International Women’s Day: Stories of Redefining Motherhood
Hosted Wednesday, March 8 | 5-8 PM PT
The Moth and the Gates Foundation Discovery Center hosted an unforgettable evening of powerful storytelling on International Women’s Day, Wednesday, March 8, highlighting diverse experiences and perspectives on motherhood and the power of speaking up and speaking out. Hosted by Kenyan media personality and equality activist Adelle Onyango, the evening included stories told by Hannah Brennan, Ryann Morales, and Roseline Orwa, graduates of The Moth – a global arts organization dedicated to building empathy and compassion through personal narrative. Their stories will be followed by a panel discussion including the storytellers and Hema Magge, MD, MS, Senior Program Officer, Newborn Health, Bill and Melinda Gates Foundation Maternal, Newborn and Child Health Team. The event will also feature a performance by violinist, Anna Nordmoe.
Watch the Event Recording
Speakers

Adelle Onyango is an African woman who is the founder of the award-winning digital media platform – Legally Clueless Africa, which documents human journeys of everyday African people. The audio podcast features #100AfricanStories, a segment where Africans from all over the world share authentic stories that let us into their world and their experiences. Adelle has gained international recognition for her efforts to empower African women and has been celebrated as one of MIPAD’s Top 100 Africans 2020, Facebook’s 2019 Icons of Change; Africa Youth Awards 100 Most Influential Young Africans for 2019; and BBC’s 100 inspirational and innovative women in the world for 2017. Adelle is also the founder of the Adelle Onyango Initiative (AOI), which works towards ending sexual violence, and a proud graduate of The Moth’s Global Community Program. With The Moth, she has hosted and told personal stories at world gatherings including during the UN General Assembly, at the Kenya National Theatre, and at the International Conference on Family Planning.

Hannah H. Smith Brennan PhD honed her storytelling skills while growing up in London, UK, late on Friday nights around the family pool table. Around that same table, her parents and their regular visitors from across the globe introduced her to environmental, social and geopolitical challenges facing the world. Ignited by these evenings, Hannah enthusiastically cultivated her skill for blending theory and practice in both her academic study and employment. She works as a cultural anthropologist/sociologist, teacher, youth worker, and playworker with a focus on the well-being of children and families. She pursues her vision of a world where healthy, fulfilled, socially-minded people love and support each other’s unique gifts and talents. Hannah felt profound care, acceptance and personal growth while working with a traditional midwife during her two pregnancies and births. In addition to new insights, these experiences raised important questions about when and how childhood begins, and the impacts of conception, pregnancy and birth on the health and well-being of children and families. In addition to Hannah’s current teaching, research, and writing, she co-hosts storytelling workshops with traditional midwives and birthing people to harness, preserve and promote body autonomy, physiologic birth knowledge, and reproductive choice.

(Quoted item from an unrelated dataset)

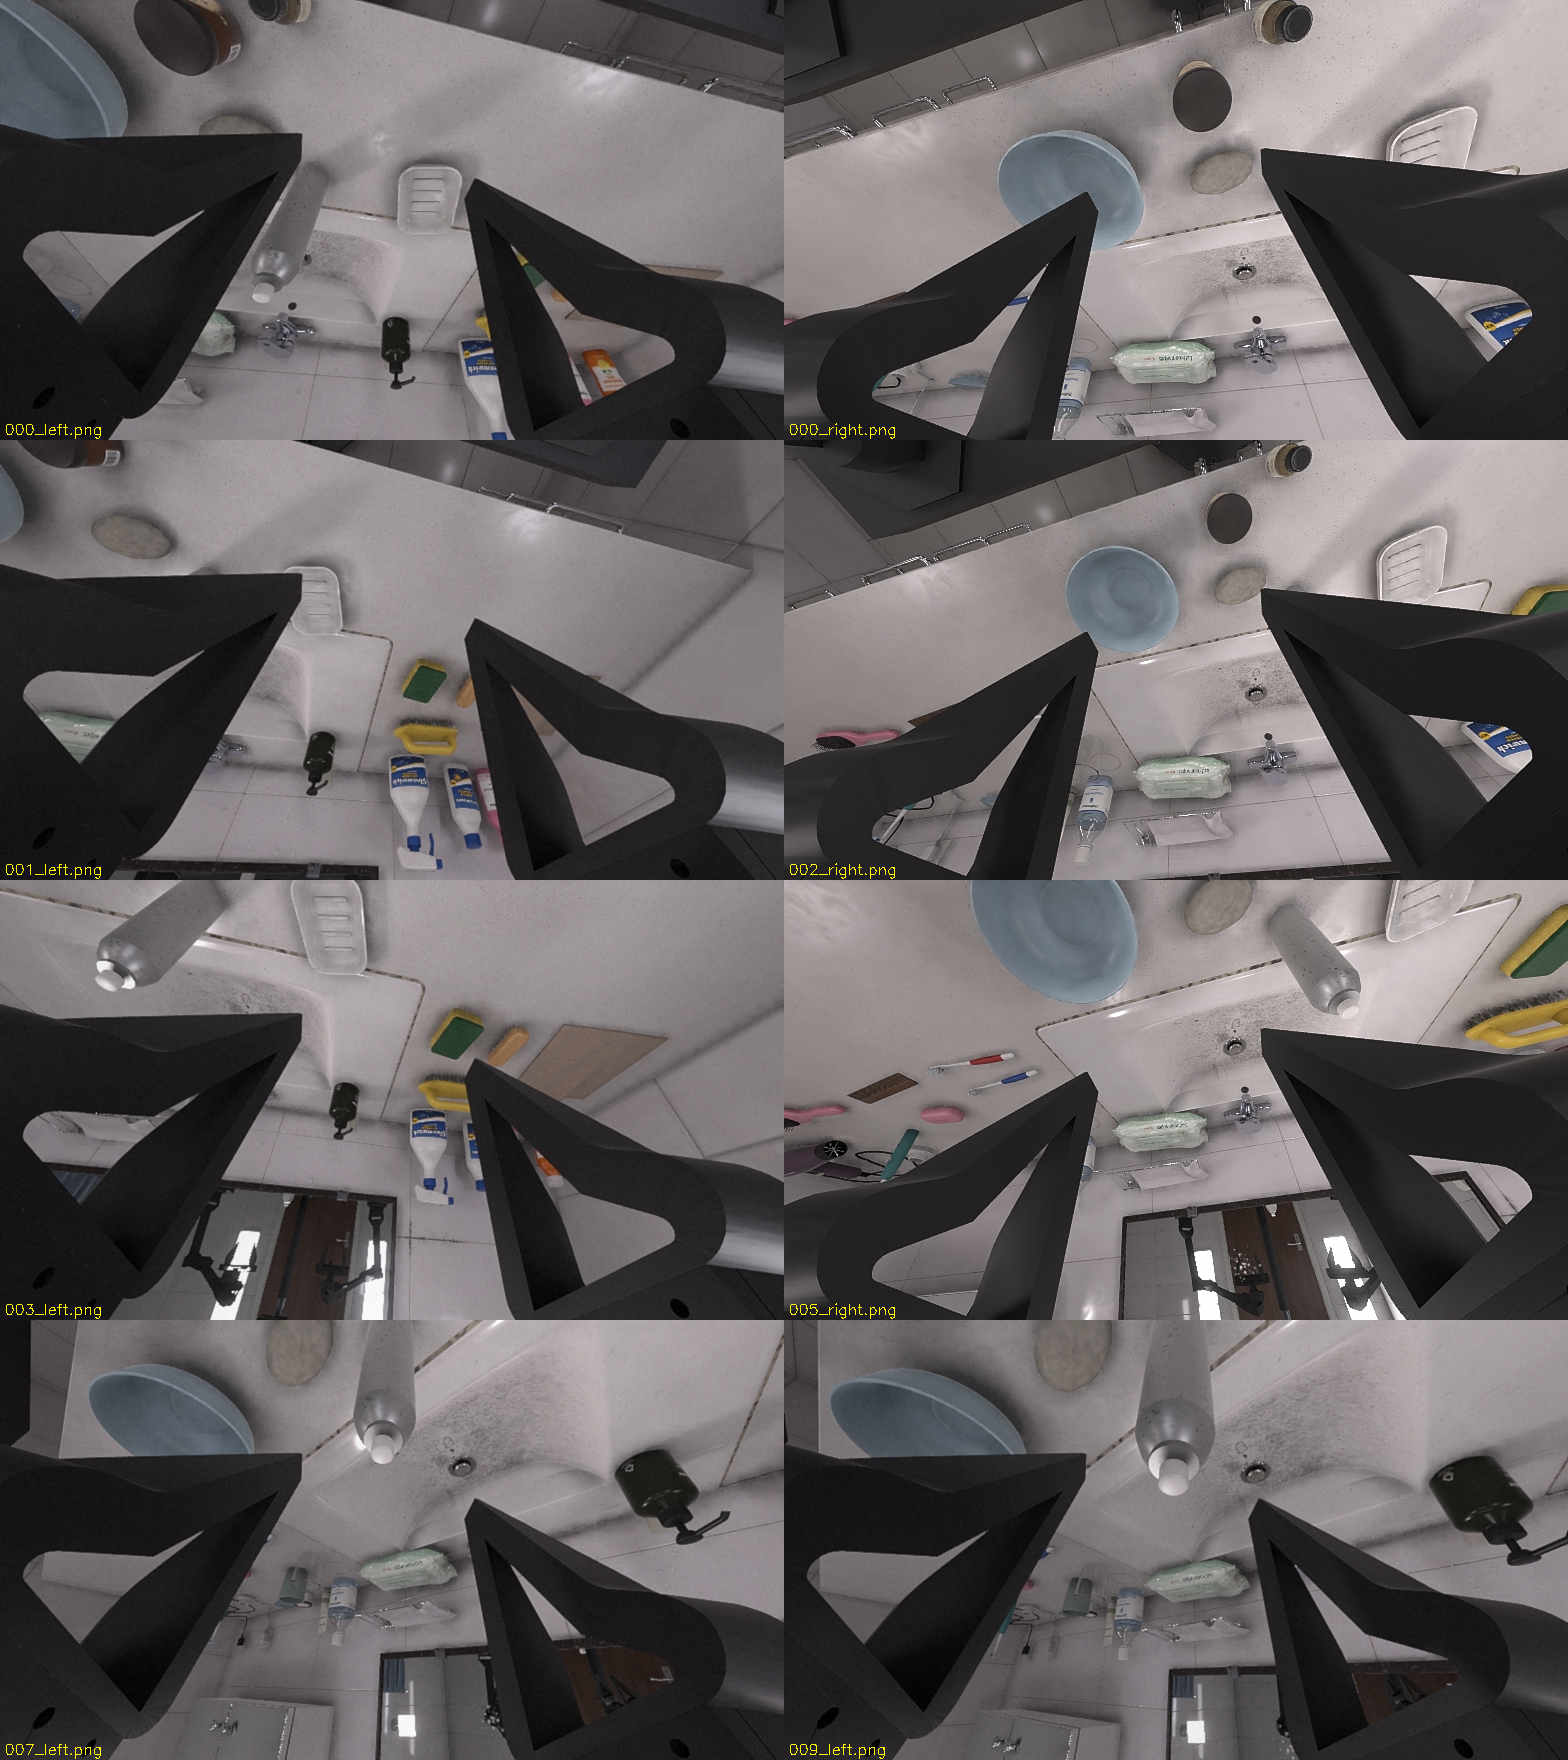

Ryann Bernard Morales has been to over 750 births. A Certified Professional Midwife, Ryann graduated from Birthwise Midwifery School and attends home births in the DC area. Ryann believes birth work is social justice work and strives to practice midwifery in a way that is body-positive, queer-inclusive, and actively anti-racist. Before becoming a midwife, Ryann was an attorney for the Federal Government. She lives in Alexandria, Virginia, with her family, and enjoys going to the theater, hiking, and skiing.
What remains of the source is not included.